= Edward Gamblin =

Canadian singer

Edward Gamblin (1948–2010) was a Canadian country rock singer and songwriter, who was one of the most influential early stars of First Nations music.

Born in 1948 at Cross Lake, Manitoba, Gamblin was a member of the Cree people. At the age of five, he was sent to the residential school at Norway House, where he remained until transferring to the residential high school at Portage la Prairie in his teens. He left high school at 16 and hitchhiked to Winnipeg, where he stayed briefly before returning to Norway House, where he formed his first band, Cree Nation, in 1966. He married his childhood classmate Aurelia Monias in 1970, and the couple lived in both Winnipeg and Norway House at different times.

Gamblin performed with a variety of bands over the course of his career, most notably Northern Lobo, and wrote more than 60 original songs.

In his later years, Gamblin became an activist for healing and reconciliation around the abuses of the residential school system, writing "Survivor's Voice" and working with the Aboriginal Healing Foundation. He also attracted press attention for reuniting with Florence Kaefer, a teacher at the Norway House school who hadn't known the full extent of the abuses going on in the student residence.

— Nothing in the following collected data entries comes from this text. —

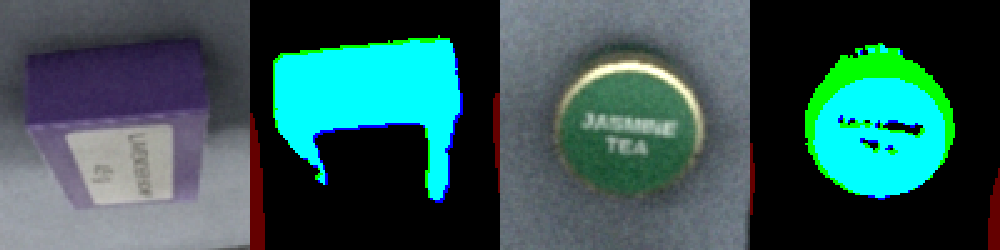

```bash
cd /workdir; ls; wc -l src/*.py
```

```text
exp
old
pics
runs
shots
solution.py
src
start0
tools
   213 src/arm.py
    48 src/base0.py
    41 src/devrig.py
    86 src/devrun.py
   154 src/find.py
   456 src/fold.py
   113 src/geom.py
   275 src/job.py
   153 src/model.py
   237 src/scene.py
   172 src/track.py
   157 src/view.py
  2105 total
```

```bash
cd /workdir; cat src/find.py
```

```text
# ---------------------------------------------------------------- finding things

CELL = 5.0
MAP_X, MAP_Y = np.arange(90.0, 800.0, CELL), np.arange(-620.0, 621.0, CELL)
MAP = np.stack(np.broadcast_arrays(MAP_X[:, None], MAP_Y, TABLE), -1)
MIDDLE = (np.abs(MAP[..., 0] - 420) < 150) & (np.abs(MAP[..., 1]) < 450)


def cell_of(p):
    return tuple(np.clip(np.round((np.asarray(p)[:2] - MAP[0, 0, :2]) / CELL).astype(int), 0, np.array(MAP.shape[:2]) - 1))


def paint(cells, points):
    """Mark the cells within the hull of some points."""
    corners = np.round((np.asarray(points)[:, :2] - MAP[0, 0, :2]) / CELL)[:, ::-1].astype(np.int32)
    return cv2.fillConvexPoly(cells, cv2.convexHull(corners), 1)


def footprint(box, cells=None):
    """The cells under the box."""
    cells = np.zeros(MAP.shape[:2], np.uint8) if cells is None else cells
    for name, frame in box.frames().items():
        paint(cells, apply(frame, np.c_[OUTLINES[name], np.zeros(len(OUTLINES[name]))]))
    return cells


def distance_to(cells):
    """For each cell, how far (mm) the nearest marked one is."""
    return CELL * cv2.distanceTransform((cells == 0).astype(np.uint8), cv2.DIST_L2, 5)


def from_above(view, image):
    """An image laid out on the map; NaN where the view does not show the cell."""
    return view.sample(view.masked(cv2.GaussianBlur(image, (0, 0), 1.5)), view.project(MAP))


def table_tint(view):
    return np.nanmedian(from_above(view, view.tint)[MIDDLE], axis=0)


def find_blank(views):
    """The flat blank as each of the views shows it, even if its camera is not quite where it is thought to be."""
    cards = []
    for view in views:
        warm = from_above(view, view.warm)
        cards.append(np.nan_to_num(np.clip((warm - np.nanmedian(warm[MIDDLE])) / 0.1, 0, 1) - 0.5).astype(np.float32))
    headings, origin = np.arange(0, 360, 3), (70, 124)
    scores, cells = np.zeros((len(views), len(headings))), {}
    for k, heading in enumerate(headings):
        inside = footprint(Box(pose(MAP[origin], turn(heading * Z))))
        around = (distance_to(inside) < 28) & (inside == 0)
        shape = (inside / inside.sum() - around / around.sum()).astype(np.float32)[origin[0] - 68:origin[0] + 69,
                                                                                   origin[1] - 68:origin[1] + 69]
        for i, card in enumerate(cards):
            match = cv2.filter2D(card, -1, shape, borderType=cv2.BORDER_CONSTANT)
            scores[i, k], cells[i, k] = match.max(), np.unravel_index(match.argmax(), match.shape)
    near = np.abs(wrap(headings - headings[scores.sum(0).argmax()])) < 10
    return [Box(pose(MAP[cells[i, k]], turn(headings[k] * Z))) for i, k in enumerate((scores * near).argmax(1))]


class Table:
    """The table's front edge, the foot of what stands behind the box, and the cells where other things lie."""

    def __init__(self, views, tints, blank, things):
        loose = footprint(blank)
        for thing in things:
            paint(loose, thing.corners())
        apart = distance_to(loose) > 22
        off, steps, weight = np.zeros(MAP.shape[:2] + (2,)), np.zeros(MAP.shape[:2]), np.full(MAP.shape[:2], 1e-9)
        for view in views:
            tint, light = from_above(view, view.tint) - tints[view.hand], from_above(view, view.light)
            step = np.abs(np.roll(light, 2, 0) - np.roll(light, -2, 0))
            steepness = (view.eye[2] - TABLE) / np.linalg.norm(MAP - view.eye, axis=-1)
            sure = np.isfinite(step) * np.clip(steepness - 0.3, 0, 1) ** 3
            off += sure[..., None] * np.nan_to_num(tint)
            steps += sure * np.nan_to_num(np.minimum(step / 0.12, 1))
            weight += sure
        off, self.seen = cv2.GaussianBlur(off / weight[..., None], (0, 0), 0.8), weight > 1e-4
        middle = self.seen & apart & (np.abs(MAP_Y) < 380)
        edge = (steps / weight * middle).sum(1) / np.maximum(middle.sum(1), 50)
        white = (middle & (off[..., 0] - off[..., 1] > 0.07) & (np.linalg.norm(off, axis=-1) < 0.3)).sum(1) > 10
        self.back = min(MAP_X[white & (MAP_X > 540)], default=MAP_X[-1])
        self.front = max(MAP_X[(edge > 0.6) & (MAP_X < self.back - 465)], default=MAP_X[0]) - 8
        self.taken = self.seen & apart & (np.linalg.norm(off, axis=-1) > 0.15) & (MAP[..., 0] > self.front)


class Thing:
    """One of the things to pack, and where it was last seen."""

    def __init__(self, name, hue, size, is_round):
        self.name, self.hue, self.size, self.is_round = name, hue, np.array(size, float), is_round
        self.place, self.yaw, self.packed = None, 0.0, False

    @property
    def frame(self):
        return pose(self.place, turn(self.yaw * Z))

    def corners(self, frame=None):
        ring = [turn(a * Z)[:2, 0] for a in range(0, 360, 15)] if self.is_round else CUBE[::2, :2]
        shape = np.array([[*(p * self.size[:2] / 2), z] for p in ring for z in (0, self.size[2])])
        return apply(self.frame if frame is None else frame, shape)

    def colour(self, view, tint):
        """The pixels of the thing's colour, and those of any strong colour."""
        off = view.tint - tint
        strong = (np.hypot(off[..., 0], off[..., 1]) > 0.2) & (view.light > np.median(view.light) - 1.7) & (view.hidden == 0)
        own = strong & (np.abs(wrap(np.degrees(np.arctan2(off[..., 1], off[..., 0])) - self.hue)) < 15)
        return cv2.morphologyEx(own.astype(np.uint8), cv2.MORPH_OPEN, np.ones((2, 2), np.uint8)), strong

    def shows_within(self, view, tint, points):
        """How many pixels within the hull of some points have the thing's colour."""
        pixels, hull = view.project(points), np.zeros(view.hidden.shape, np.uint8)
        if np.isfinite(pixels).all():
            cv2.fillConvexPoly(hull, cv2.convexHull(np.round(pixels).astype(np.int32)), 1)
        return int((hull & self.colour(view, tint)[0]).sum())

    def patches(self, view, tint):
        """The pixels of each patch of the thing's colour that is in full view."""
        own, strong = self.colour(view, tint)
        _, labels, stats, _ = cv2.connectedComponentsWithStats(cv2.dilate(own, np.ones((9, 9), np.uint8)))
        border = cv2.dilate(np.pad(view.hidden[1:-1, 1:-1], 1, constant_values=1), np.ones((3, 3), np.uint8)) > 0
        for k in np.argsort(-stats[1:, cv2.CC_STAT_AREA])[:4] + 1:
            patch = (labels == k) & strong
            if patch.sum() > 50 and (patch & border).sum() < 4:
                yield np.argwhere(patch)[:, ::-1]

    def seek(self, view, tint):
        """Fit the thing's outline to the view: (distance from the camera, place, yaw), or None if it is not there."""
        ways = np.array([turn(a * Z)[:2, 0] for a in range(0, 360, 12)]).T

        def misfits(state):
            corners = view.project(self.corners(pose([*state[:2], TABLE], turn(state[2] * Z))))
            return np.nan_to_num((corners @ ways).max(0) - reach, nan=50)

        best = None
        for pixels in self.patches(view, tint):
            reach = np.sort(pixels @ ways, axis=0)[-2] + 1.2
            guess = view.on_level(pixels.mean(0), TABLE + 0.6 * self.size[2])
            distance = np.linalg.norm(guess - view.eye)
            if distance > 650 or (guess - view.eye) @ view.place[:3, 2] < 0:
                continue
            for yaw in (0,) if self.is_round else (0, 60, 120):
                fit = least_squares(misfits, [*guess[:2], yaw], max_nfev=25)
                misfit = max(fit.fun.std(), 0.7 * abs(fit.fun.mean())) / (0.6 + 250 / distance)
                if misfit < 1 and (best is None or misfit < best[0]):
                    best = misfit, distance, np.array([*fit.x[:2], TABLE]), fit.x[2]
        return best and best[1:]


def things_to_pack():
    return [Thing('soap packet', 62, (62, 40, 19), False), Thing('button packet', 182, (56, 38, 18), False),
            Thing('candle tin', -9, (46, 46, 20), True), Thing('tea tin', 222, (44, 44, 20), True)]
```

In 2008, Gamblin had an accident on stage, cutting his ankle. The wound became infected, and resulted in the amputation of his leg. His health continued to decline, and he died on July 27, 2010, in Winnipeg.

==Discography==
- Edward Gamblin
- Wild Child
- Don't Blame It on the Rain
- Soldier Blue
- This Can't Go On (1975)
- Greatest Hits (2002)
- Bright Blue Moon (2003)
- Cree Road (2006)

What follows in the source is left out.